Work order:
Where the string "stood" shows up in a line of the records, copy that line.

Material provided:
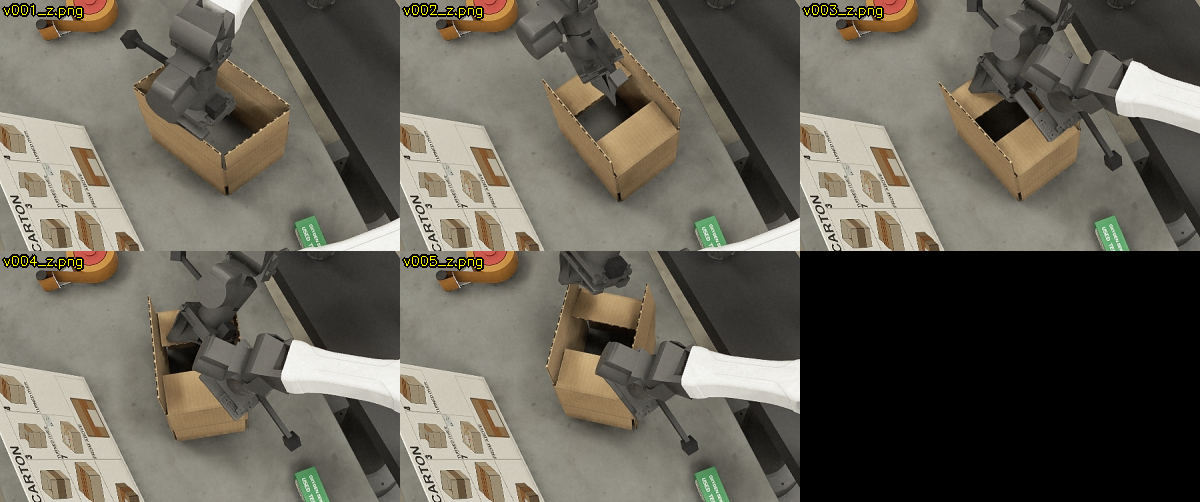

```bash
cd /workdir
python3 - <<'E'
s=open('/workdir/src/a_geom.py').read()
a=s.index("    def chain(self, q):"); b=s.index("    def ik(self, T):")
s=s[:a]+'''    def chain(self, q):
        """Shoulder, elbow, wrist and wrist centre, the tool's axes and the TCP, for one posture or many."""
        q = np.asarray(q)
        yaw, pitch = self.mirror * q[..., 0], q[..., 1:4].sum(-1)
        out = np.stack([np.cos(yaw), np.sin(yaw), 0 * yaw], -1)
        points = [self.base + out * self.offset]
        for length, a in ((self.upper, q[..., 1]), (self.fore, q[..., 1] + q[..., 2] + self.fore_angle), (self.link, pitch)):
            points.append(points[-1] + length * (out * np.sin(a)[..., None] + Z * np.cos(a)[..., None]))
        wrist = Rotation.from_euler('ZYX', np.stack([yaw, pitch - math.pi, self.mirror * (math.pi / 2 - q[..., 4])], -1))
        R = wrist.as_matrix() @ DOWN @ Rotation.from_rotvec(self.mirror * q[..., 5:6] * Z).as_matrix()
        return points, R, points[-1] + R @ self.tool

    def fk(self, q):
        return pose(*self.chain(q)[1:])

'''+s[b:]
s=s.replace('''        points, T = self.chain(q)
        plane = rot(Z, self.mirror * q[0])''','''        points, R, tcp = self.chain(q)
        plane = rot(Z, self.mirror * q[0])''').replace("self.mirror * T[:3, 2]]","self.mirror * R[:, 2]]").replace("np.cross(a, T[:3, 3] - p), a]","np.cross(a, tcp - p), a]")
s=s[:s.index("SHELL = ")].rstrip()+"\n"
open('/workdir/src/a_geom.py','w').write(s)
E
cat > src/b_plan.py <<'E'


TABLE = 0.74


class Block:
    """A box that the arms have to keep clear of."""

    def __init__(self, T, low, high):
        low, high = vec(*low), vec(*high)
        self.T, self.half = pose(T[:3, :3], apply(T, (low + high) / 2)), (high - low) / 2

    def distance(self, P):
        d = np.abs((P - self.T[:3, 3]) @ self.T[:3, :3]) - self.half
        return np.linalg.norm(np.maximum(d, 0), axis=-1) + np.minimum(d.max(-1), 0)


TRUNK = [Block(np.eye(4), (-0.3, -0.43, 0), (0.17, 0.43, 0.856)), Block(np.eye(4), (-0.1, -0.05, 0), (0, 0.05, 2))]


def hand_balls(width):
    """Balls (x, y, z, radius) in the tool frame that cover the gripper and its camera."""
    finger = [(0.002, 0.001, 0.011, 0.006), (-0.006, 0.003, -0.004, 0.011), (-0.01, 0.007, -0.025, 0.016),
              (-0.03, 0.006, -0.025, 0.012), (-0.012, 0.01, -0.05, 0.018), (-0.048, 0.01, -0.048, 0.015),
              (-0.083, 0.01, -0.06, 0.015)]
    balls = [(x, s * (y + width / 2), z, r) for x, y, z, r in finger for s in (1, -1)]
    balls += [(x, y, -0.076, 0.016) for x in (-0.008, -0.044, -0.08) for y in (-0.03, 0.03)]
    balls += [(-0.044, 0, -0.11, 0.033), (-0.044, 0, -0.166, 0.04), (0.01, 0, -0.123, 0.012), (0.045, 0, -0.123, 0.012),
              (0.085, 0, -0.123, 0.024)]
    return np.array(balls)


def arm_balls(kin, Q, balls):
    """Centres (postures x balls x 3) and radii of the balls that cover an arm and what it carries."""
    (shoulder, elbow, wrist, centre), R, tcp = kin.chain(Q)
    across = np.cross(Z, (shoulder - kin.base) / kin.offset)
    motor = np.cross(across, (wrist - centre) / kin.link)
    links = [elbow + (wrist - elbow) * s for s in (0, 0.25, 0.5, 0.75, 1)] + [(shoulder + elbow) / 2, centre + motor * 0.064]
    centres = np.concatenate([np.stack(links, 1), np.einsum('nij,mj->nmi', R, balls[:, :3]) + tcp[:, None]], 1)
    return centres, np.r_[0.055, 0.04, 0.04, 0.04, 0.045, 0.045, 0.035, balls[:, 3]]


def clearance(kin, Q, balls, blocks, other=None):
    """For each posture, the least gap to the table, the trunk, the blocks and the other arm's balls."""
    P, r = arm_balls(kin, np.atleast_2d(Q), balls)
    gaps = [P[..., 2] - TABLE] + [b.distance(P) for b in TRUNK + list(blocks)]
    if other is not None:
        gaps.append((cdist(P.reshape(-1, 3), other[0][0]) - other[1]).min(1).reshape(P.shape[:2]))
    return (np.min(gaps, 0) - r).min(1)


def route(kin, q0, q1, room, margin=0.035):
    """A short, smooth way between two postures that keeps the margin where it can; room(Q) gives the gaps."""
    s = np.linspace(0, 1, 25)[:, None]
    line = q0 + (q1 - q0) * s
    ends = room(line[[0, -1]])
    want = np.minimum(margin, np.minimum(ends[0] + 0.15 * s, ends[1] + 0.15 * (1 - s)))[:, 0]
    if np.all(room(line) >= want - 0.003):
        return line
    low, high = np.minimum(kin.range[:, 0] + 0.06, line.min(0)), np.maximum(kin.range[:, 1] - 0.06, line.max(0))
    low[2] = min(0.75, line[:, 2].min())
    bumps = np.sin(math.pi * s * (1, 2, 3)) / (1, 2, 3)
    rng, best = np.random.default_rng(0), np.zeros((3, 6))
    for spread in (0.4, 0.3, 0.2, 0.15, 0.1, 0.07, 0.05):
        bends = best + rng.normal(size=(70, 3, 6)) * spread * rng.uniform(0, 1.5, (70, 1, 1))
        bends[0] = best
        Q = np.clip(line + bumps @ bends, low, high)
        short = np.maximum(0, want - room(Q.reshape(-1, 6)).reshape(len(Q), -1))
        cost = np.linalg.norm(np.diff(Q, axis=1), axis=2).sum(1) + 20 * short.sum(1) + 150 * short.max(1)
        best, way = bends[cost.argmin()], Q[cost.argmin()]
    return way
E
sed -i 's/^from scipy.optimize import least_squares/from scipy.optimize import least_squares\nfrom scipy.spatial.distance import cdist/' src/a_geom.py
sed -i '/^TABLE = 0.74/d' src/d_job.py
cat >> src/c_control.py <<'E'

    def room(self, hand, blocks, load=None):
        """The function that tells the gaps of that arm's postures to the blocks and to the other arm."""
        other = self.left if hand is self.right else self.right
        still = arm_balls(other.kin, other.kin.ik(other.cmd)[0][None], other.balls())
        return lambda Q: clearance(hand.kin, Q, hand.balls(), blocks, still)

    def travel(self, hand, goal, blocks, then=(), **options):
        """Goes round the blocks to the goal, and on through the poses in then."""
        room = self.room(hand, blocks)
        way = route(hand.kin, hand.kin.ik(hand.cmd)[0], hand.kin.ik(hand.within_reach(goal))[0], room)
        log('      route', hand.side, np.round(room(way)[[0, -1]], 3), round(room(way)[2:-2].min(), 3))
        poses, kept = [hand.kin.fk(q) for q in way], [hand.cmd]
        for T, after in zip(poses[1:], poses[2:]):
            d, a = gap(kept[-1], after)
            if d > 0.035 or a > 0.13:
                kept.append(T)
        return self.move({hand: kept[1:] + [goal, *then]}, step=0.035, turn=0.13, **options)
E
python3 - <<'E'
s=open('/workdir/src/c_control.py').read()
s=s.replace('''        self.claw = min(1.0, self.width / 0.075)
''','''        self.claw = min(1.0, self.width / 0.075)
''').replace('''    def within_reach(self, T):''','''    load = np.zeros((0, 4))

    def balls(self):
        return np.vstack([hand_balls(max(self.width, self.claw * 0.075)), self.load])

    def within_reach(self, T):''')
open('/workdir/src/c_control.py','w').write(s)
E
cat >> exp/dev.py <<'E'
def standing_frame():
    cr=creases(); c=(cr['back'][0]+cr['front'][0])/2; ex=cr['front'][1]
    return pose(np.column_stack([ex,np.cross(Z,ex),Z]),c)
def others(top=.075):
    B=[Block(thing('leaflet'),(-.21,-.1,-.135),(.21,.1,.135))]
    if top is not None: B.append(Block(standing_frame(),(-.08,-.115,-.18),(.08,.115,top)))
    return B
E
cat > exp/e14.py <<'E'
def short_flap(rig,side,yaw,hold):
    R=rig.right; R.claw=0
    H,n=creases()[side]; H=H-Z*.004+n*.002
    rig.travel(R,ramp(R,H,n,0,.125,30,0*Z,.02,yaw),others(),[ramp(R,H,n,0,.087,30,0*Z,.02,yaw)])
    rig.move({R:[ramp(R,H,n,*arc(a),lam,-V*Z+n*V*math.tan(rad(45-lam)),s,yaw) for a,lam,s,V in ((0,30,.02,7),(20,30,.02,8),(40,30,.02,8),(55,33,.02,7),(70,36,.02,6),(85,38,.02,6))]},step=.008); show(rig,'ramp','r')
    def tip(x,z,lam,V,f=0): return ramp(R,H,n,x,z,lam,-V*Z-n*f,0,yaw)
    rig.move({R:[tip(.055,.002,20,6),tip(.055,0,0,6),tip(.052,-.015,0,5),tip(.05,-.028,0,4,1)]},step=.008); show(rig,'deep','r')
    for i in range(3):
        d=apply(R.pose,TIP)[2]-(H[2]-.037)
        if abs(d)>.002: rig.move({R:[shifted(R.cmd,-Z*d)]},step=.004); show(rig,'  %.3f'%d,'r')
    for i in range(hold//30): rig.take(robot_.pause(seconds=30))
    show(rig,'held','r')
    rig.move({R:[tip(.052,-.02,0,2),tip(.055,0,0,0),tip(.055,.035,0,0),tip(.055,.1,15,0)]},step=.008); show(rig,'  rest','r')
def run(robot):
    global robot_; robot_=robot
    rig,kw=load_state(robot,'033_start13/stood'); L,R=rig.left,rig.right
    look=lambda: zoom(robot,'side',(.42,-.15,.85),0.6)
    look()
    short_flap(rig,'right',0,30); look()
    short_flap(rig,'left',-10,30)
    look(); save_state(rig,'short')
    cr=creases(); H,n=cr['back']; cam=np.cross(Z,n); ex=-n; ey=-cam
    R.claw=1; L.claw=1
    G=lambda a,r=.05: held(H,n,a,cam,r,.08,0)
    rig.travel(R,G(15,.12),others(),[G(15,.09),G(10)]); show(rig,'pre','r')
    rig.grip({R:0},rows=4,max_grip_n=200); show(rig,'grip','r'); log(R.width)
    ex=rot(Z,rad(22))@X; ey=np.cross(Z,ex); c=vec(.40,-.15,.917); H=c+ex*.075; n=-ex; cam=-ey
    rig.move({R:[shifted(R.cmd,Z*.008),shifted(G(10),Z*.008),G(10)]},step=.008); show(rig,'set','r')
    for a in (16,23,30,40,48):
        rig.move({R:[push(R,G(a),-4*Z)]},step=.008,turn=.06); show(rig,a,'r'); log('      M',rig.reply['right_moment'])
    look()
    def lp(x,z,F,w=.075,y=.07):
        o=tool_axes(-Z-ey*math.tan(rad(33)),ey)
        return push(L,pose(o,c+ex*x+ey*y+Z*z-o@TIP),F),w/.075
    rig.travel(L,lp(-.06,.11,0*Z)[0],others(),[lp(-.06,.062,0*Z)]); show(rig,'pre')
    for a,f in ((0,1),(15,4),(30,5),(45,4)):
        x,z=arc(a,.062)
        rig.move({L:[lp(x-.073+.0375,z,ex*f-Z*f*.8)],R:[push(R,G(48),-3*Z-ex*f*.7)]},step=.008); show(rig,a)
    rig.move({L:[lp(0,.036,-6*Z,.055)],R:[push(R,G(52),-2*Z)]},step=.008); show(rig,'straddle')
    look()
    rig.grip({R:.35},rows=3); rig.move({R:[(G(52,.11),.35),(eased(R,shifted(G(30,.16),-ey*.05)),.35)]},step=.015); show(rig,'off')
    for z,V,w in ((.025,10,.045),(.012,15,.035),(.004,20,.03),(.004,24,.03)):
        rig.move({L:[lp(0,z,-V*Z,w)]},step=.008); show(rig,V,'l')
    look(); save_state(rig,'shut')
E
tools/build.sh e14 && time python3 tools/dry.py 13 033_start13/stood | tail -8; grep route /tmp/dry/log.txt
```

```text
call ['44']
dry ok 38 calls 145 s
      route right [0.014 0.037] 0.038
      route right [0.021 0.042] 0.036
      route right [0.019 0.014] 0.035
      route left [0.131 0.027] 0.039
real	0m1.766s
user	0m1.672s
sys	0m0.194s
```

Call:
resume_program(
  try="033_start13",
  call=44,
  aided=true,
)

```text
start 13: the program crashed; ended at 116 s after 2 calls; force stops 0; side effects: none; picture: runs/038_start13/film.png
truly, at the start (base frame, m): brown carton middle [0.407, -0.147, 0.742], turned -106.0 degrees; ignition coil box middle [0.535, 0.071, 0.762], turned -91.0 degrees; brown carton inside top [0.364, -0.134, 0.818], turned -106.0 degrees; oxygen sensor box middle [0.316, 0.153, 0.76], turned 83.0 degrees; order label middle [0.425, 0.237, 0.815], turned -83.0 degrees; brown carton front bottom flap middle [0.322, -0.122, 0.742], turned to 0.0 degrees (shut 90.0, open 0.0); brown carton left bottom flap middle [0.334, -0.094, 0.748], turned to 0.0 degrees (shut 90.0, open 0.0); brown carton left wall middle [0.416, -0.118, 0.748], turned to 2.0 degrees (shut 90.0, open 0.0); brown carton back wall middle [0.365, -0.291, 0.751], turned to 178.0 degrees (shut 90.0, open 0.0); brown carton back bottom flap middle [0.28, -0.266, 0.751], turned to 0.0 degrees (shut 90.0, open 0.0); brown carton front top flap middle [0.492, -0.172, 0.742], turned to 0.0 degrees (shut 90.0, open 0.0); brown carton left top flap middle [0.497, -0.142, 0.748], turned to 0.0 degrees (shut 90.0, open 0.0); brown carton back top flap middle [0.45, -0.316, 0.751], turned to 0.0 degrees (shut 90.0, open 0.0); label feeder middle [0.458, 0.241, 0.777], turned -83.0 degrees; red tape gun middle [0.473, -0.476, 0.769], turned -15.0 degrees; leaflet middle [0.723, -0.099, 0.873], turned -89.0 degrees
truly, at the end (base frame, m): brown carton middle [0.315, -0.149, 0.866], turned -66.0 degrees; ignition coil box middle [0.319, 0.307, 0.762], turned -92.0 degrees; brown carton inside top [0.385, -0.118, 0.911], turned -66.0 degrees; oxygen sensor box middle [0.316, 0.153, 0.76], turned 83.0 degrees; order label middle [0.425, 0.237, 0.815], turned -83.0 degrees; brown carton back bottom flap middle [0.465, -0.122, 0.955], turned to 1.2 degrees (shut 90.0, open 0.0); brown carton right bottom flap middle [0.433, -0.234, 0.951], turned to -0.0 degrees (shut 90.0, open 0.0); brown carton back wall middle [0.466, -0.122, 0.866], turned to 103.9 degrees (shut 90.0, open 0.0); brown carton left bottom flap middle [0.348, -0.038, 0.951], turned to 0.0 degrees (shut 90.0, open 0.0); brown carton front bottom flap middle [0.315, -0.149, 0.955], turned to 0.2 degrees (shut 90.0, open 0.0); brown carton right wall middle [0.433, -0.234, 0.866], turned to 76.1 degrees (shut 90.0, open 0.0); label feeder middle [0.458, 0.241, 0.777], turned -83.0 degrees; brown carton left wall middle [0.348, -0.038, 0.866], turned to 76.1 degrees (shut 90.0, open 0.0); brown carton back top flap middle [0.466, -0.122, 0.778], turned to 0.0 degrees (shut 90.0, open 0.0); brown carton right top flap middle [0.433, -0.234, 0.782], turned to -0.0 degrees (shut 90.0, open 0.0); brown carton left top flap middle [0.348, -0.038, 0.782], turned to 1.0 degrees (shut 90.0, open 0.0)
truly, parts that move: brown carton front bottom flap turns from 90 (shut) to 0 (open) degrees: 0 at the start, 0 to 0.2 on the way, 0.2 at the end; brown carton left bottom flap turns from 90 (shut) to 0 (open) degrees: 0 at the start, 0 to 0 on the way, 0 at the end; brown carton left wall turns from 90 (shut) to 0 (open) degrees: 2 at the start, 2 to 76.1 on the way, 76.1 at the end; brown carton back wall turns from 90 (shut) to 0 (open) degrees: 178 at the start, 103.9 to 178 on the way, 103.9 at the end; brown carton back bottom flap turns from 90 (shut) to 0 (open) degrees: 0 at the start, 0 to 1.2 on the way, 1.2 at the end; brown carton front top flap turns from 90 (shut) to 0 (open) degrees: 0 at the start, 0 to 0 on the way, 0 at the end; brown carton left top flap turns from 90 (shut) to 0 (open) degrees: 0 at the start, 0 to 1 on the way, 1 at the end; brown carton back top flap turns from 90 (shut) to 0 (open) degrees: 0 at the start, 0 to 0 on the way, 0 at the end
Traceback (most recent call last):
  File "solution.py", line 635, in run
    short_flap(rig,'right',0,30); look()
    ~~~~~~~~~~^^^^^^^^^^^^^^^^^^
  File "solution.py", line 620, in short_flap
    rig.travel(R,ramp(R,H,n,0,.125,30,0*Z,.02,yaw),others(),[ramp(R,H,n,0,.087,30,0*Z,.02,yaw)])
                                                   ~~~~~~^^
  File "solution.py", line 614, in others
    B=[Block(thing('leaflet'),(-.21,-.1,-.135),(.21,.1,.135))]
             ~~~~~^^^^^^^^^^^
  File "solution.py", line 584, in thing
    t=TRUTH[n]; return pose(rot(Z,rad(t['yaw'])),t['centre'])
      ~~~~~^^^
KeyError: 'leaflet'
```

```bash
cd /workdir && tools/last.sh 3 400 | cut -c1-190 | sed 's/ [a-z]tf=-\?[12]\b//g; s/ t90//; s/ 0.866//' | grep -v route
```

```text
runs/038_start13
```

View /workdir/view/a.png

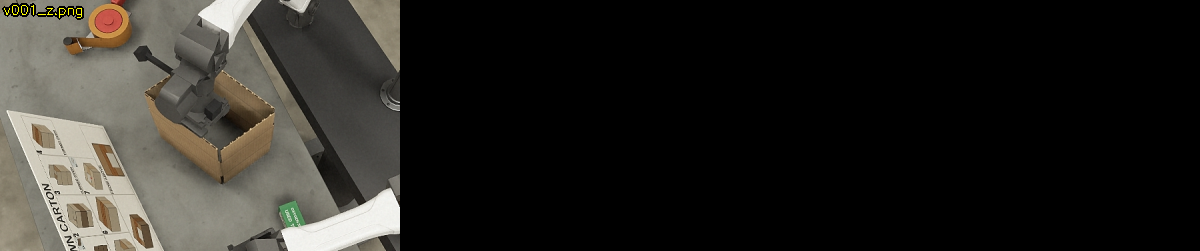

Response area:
    rig,kw=load_state(robot,'033_start13/stood'); L,R=rig.left,rig.right
tools/build.sh e14 && time python3 tools/dry.py 13 033_start13/stood | tail -8; grep route /tmp/dry/log.txt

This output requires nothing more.